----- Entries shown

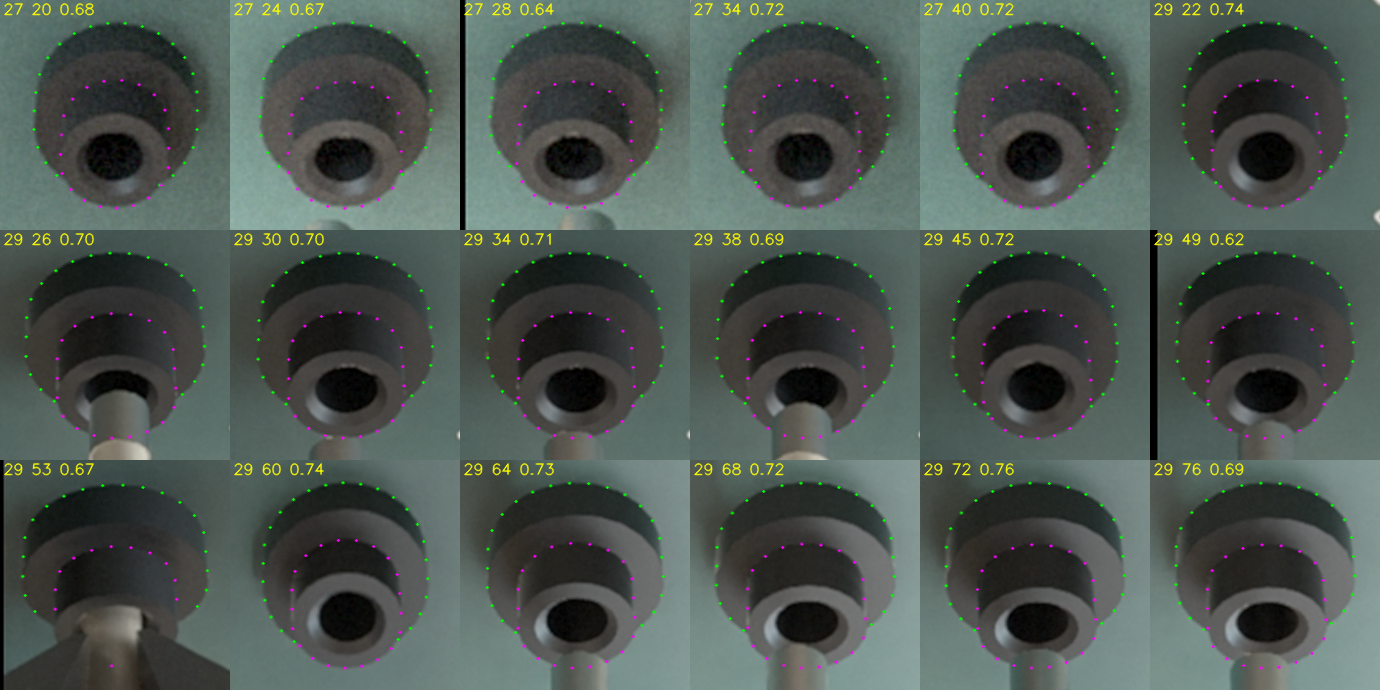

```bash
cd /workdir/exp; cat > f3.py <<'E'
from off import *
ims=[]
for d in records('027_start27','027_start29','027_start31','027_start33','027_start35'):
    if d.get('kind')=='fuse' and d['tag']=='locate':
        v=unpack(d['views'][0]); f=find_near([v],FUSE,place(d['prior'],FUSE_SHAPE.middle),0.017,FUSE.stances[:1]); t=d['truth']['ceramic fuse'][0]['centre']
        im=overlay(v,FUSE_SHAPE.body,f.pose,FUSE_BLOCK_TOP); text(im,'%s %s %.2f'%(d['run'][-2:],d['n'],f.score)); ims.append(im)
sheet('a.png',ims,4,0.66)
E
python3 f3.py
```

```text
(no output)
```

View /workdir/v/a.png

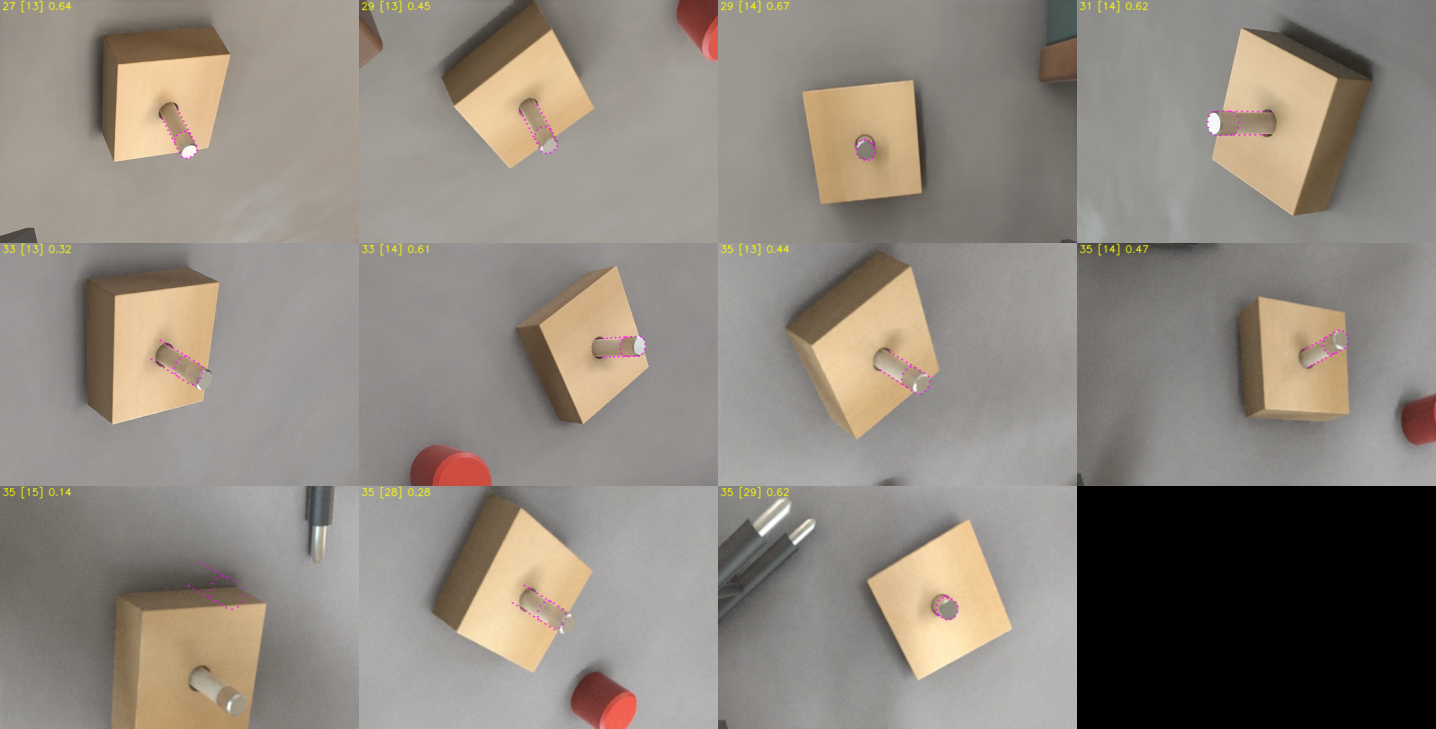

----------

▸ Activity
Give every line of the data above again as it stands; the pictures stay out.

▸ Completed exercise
```bash
cd /workdir/exp; cat > f3.py <<'E'
from off import *
ims=[]
for d in records('027_start27','027_start29','027_start31','027_start33','027_start35'):
    if d.get('kind')=='fuse' and d['tag']=='locate':
        v=unpack(d['views'][0]); f=find_near([v],FUSE,place(d['prior'],FUSE_SHAPE.middle),0.017,FUSE.stances[:1]); t=d['truth']['ceramic fuse'][0]['centre']
        im=overlay(v,FUSE_SHAPE.body,f.pose,FUSE_BLOCK_TOP); text(im,'%s %s %.2f'%(d['run'][-2:],d['n'],f.score)); ims.append(im)
sheet('a.png',ims,4,0.66)
E
python3 f3.py
```

```text
(no output)
```

View /workdir/v/a.png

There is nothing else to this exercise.